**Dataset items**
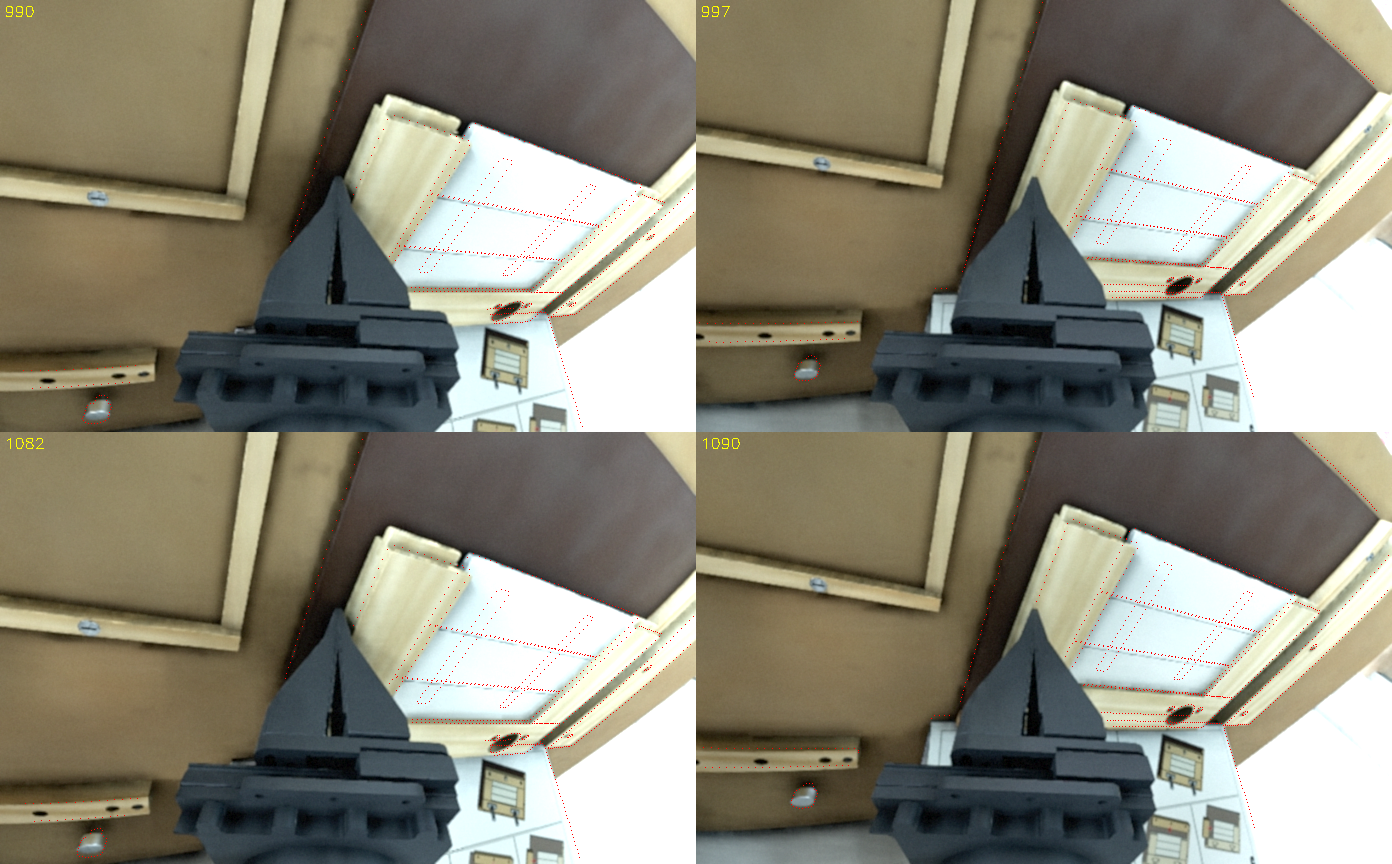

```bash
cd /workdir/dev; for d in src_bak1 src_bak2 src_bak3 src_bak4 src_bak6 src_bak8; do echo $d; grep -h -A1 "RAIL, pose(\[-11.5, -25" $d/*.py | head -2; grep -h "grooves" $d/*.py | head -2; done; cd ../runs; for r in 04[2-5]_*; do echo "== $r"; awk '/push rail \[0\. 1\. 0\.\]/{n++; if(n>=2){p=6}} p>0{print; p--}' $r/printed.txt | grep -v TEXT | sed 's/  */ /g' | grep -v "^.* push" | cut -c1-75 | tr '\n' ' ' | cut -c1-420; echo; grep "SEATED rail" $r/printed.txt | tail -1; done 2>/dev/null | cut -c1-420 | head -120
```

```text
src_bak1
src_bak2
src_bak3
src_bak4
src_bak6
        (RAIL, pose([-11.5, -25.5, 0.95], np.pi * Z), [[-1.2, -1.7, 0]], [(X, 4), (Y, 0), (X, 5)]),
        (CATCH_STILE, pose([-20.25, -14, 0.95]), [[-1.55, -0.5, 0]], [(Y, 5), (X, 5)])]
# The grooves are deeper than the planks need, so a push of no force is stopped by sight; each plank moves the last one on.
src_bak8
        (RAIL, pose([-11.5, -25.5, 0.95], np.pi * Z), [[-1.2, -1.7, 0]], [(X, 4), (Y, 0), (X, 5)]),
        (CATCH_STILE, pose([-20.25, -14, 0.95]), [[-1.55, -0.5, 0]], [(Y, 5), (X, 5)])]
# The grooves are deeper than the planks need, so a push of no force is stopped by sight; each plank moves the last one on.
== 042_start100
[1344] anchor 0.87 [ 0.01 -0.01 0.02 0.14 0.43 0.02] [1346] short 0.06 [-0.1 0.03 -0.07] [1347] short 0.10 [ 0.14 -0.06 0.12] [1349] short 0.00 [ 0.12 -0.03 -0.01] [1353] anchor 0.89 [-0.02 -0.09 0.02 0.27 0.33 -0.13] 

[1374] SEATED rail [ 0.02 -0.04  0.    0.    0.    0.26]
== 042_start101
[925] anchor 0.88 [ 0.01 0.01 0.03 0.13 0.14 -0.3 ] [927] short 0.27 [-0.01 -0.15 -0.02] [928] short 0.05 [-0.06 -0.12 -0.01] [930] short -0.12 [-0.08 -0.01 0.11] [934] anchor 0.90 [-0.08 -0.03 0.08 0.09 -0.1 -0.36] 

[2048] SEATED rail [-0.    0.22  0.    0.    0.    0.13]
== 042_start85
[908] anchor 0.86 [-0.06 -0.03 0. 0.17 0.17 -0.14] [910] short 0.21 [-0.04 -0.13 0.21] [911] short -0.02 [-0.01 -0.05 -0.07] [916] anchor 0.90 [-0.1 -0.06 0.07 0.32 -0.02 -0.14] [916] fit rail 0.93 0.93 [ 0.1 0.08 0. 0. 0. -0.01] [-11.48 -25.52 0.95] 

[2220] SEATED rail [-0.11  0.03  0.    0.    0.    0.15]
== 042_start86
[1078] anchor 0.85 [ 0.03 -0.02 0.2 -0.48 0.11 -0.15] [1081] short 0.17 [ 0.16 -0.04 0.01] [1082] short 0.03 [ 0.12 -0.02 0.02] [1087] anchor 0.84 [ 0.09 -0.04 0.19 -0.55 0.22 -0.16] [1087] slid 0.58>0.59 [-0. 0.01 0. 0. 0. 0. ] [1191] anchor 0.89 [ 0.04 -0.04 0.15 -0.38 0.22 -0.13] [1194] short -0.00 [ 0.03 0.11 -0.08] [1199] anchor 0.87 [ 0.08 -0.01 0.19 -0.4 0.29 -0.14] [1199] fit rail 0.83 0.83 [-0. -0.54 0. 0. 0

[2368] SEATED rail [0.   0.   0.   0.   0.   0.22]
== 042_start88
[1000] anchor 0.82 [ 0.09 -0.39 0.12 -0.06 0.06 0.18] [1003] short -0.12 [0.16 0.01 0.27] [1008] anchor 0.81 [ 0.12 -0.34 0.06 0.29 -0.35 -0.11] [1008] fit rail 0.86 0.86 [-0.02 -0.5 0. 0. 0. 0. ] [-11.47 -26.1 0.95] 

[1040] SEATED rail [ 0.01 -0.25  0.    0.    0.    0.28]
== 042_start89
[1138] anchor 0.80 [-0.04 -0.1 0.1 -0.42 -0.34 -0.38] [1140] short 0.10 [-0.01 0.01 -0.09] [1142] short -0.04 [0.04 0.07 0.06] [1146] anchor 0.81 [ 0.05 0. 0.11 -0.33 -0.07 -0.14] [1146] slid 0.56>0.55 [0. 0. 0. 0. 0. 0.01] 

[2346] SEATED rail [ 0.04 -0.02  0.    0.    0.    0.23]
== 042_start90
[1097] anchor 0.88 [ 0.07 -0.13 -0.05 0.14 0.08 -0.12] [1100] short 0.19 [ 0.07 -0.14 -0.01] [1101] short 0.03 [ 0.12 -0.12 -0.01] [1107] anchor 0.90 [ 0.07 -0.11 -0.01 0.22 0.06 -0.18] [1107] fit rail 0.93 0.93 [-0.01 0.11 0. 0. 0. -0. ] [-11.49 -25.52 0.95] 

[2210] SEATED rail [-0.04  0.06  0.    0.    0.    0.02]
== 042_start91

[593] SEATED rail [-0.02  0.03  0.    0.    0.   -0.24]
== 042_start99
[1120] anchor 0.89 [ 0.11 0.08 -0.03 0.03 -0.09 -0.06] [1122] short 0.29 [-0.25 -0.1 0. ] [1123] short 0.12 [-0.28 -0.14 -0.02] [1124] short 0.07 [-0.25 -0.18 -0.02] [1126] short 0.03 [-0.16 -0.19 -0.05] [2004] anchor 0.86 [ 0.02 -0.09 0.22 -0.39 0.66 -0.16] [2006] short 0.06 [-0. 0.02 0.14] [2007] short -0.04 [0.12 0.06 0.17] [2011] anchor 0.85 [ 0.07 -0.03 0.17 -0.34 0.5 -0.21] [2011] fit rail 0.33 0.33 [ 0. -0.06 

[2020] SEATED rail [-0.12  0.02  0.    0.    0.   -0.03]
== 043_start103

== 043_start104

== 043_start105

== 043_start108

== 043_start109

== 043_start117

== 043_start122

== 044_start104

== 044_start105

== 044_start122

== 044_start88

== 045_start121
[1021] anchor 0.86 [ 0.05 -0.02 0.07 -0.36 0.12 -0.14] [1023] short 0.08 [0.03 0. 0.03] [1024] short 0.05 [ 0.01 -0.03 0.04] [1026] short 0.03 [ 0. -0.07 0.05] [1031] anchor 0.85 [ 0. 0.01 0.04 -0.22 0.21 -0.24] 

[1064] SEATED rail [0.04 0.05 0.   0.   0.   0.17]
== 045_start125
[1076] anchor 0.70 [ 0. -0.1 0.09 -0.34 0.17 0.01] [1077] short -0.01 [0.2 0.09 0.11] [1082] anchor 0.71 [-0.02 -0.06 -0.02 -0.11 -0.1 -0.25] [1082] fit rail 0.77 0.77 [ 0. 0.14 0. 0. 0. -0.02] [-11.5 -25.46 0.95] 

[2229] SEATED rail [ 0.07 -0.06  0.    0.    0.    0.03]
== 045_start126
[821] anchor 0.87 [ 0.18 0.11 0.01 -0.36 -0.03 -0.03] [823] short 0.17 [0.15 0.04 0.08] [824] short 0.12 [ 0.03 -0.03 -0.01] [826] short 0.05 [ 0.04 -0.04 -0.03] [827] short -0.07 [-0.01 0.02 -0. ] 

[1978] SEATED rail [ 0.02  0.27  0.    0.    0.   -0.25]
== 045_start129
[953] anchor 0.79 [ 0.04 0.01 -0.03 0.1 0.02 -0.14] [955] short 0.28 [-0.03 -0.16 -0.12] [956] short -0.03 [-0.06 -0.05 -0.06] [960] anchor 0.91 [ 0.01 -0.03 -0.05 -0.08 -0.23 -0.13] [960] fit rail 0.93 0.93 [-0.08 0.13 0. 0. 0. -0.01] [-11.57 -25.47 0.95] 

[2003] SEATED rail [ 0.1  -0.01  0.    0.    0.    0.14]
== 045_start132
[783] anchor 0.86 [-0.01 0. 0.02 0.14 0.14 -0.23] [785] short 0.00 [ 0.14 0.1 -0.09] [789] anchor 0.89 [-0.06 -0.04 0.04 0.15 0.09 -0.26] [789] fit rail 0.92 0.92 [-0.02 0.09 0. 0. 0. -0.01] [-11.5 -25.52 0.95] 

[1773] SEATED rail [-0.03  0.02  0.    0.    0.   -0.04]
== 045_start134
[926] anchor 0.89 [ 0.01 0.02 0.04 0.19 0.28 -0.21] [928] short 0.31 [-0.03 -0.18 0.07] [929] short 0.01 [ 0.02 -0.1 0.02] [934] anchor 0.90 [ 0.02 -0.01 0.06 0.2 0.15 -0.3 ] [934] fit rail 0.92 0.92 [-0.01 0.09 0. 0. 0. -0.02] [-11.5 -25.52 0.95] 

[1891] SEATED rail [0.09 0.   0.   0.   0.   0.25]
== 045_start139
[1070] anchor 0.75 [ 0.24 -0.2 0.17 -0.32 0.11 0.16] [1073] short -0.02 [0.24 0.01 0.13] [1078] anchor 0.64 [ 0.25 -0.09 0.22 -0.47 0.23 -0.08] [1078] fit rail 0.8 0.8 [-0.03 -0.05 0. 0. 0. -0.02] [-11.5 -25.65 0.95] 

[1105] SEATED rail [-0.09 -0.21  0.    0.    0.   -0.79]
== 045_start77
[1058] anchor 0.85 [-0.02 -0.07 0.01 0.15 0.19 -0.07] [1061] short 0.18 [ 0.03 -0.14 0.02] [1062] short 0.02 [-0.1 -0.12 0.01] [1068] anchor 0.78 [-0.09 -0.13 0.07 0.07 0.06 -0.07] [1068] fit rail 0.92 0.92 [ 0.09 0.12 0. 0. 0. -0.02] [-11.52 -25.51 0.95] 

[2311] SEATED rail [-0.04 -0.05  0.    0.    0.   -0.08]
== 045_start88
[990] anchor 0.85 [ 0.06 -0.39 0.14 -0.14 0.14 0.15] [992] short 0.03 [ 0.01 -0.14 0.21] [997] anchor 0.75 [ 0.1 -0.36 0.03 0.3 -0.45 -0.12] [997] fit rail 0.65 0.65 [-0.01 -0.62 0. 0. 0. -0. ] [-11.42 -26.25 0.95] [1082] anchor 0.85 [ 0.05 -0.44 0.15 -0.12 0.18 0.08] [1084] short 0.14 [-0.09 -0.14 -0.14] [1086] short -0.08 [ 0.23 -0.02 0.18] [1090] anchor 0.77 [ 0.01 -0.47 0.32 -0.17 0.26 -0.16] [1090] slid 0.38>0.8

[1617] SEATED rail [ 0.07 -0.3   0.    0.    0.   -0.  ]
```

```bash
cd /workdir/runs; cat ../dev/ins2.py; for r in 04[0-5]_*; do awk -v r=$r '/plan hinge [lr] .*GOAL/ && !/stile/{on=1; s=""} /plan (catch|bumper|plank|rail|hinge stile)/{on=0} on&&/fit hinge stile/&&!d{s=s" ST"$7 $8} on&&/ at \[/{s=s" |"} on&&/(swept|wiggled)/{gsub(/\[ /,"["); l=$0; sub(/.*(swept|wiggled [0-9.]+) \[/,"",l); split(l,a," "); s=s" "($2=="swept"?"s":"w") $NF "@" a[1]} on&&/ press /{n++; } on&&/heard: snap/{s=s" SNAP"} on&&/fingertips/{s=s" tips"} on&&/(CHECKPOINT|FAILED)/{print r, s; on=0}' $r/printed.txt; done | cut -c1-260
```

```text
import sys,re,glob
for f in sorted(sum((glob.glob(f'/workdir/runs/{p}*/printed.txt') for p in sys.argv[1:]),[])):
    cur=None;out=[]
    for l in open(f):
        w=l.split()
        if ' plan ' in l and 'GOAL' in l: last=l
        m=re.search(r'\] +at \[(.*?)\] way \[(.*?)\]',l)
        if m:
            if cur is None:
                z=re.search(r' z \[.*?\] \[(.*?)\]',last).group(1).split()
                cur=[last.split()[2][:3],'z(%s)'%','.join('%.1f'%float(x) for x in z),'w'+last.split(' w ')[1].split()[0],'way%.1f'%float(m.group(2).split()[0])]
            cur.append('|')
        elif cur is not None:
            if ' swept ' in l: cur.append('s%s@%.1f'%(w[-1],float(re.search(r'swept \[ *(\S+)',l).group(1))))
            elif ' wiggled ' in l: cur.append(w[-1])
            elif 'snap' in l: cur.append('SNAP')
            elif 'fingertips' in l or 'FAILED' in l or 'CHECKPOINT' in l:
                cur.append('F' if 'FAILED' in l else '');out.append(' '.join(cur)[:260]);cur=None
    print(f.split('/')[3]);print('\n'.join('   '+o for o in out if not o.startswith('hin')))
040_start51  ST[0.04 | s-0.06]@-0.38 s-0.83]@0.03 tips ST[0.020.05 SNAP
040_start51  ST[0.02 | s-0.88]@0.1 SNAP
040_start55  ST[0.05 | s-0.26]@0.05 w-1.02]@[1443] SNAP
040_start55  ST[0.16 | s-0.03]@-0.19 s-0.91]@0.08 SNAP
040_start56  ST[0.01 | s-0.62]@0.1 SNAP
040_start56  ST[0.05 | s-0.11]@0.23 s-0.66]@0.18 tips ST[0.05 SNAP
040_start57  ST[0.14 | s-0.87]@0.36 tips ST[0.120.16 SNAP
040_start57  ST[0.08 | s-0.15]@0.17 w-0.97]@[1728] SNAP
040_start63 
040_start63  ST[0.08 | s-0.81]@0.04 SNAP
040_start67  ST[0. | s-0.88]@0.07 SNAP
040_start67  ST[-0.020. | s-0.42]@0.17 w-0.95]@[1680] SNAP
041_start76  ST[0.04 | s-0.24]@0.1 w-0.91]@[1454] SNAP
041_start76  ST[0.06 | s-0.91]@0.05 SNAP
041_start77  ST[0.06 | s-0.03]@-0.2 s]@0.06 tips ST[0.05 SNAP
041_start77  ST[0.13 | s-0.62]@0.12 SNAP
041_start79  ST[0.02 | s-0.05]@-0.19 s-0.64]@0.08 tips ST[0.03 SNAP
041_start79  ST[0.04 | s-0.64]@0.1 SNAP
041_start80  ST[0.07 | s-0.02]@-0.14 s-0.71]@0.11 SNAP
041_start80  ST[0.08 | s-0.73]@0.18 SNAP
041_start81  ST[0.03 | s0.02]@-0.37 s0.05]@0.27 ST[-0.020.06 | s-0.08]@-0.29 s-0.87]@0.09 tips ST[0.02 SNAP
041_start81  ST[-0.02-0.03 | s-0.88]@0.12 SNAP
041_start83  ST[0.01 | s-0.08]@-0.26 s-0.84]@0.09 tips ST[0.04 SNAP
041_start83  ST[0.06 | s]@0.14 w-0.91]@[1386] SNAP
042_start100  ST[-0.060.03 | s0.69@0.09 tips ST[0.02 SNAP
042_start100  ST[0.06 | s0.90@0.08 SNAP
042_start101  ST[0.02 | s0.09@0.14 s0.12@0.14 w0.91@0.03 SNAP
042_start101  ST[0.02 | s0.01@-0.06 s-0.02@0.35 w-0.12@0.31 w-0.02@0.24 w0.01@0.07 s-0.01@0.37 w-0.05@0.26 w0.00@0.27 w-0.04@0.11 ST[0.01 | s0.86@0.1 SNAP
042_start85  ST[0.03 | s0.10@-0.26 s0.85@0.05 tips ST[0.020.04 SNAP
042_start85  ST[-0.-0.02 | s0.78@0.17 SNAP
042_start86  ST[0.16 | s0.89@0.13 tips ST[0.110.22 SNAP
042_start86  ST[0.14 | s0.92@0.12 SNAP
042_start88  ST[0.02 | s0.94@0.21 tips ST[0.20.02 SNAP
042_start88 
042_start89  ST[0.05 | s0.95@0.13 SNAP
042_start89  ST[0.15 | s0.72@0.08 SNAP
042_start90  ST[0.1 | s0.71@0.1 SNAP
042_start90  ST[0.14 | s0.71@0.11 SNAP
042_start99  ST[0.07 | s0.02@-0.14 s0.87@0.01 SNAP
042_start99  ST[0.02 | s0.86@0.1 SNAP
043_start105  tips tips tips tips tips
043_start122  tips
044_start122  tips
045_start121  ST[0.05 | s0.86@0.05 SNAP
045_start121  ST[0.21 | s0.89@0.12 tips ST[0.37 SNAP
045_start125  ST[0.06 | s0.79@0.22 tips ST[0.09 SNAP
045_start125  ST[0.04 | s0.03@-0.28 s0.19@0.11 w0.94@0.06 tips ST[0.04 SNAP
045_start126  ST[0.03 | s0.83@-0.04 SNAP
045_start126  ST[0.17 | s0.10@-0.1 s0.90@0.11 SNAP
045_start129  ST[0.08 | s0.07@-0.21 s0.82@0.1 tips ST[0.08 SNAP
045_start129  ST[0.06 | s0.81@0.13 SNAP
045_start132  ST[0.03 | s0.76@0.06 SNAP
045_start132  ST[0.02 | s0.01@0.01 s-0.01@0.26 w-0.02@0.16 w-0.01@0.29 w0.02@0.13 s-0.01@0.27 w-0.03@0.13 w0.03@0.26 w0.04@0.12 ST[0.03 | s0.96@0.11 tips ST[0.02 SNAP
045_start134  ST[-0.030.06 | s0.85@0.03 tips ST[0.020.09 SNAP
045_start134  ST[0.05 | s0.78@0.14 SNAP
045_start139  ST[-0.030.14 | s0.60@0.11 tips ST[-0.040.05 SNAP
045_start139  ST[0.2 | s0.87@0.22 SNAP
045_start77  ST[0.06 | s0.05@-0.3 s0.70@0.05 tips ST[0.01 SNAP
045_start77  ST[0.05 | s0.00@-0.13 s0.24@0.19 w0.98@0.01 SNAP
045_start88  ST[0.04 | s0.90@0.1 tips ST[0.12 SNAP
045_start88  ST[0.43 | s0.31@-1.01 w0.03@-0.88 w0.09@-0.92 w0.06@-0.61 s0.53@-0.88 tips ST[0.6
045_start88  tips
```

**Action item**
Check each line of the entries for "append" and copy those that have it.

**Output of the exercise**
            cur.append('|')
            if ' swept ' in l: cur.append('s%s@%.1f'%(w[-1],float(re.search(r'swept \[ *(\S+)',l).group(1))))
            elif ' wiggled ' in l: cur.append(w[-1])
            elif 'snap' in l: cur.append('SNAP')
                cur.append('F' if 'FAILED' in l else '');out.append(' '.join(cur)[:260]);cur=None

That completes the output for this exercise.